別ページにも書いたが、まず日本では芸術という概念が先にあったといえるだろう。それはなにかに秀でた創作物や技に関してのカテゴライズであった。簡単に言えば他と比較して、上手であるといった概念になる。
それに対しアートと言う概念は少し違う。
それが何であるかというのを、一言で言い表すことはできないが、私は「可能性の担保」と定義している。これは、「新しい価値の発見と創造」と言い換えてもいい。これら概念によって、例えばその作品の技術が稚拙であっても、その作品に別の価値があればそれはアートとして認識される。
さてそれでは、人工知能が作った画像はアートなのか?
実例としての画像
まず最初にMidjourney によって生成された画像を見てみよう。Midjourney では、生成したいものを文字で説明し、その単語(呪文みたいなもの)を基本として4つのサンプル画像が生成される。以下の画像はそれらキーワードを元に生成された元の4パターンを左に、そこから選んだ1パターンを右に配置してみる。
1.北斎と波
まず日本的なモチーフとして浮世絵的な単語を基本に設定してみた。使った単語は、「北斎、波、日本、宇宙船」などである。その結果発生した画像の1枚を再レンダリングしている。
画面下には多分日本の田園風景を要素として浮世絵風のトーンに統一した画像が配置されその上に波が配置されている・・・これは人間ではなかなか考えつかない構図だろう。
2. 巫女シリーズ
巫女を基本的なモチーフとして作ってみた。使用した単語は「日本、巫女、神社、鳥居」などでより文章的な構成で生成している。もちろん一旦英語に翻訳しているが単純な文章なら日本語でも認識する。
概ね、ミッドジャーニーで人物が出てくるときはその背景が整理されていて、人物が浮き立つような構図になっている場合が多い。
下記は日本語で「明治神宮、巫女」などの単語を入力してみた。実際レンダリングしたのは右上のコマから更にバリエーションを生成させ、周りの模様が花になったものを使っている。左下の花のような植物がなぜこの単語から生成されたかは不明であるが、それがまた面白いと言えるかも知れない。
ウィリアム・ギブスン的世界
サイバーパンクの小説家ウィリアム・ギブスンの Neuromancerという本の一節をそのまま入力したと思う。
これには設定時のキーワードを記録している。
The Matrix is a world within the world, a global consensus- hallucination, the representation of every byte of data in cyberspace. Case had been the sharpest data-thief in the business, until vengeful former employees crippled his nervous system. --ar 16:9 --hd
これは文章の最初に出てくるマトリックスという単語に大きく影響を受けているのがわかる。
二本足歩行の犬
専門学校での授業の際にこの話になって、生徒からのリクエストで何か作ってみようという話になった。そこに入力した単語が「二本足歩行の犬」という内容。

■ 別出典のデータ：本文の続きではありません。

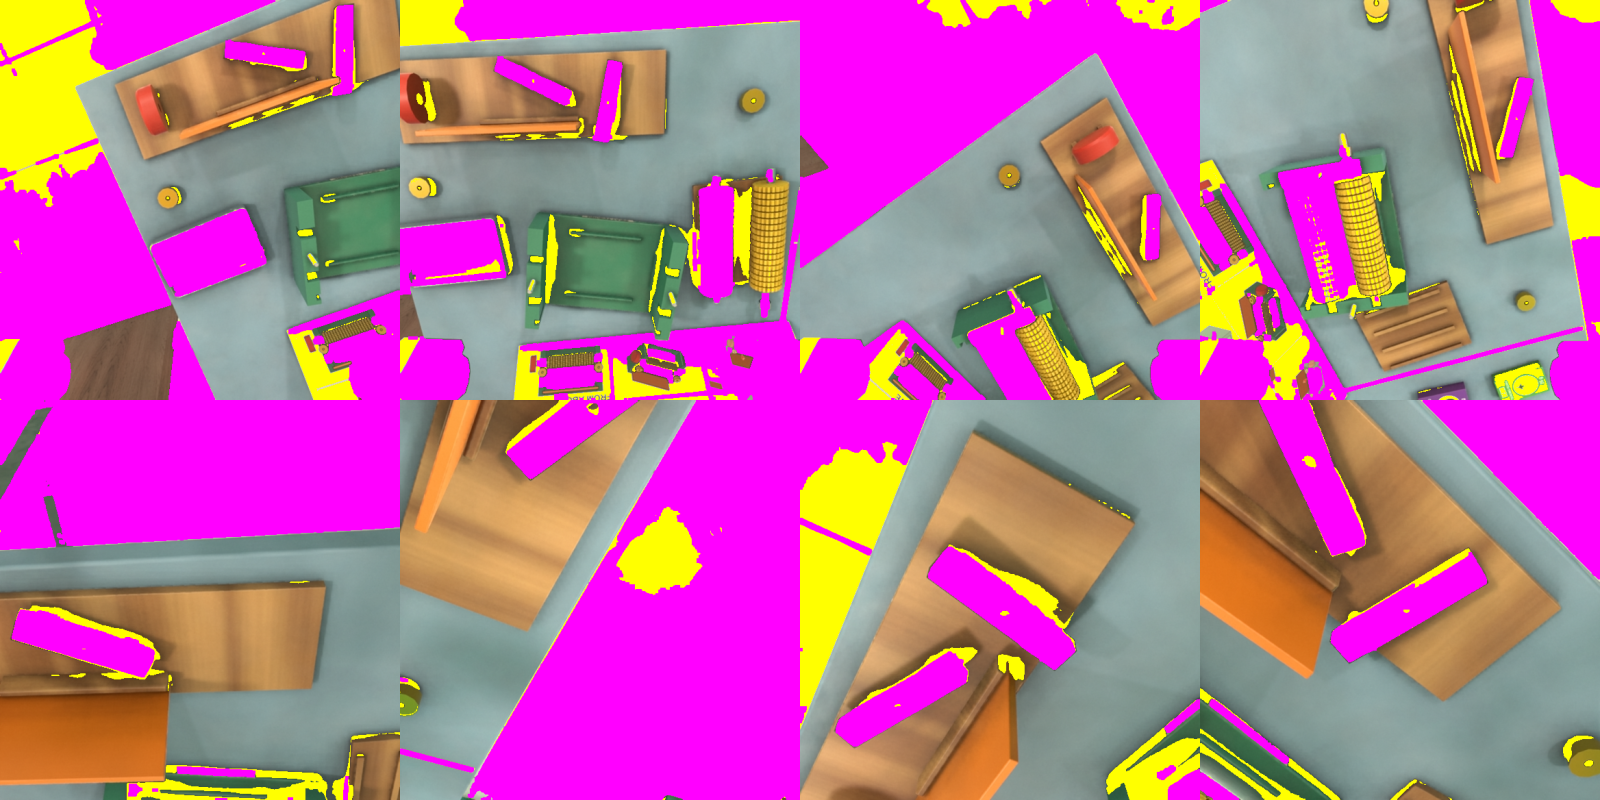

その昔初めて購入した画集がサルバドール・ダリだった私としては「ダリやん!」と、思わず叫んだ。
AIの制作物はアートなのか?
見ていただいた作例から私たちは何を感じ取るのだろうか?多分、色々な物語をその中に感じたのではないかと思う。
この情報から情動を起こすのがアートの機能なのだ。
AIの創作物でも、その効果があるなら、道具であるシステムとしてのAIを利用した生成物が、すでに「技法のシュミレーションから、思考のシミュレーション」に進化していると考えられる。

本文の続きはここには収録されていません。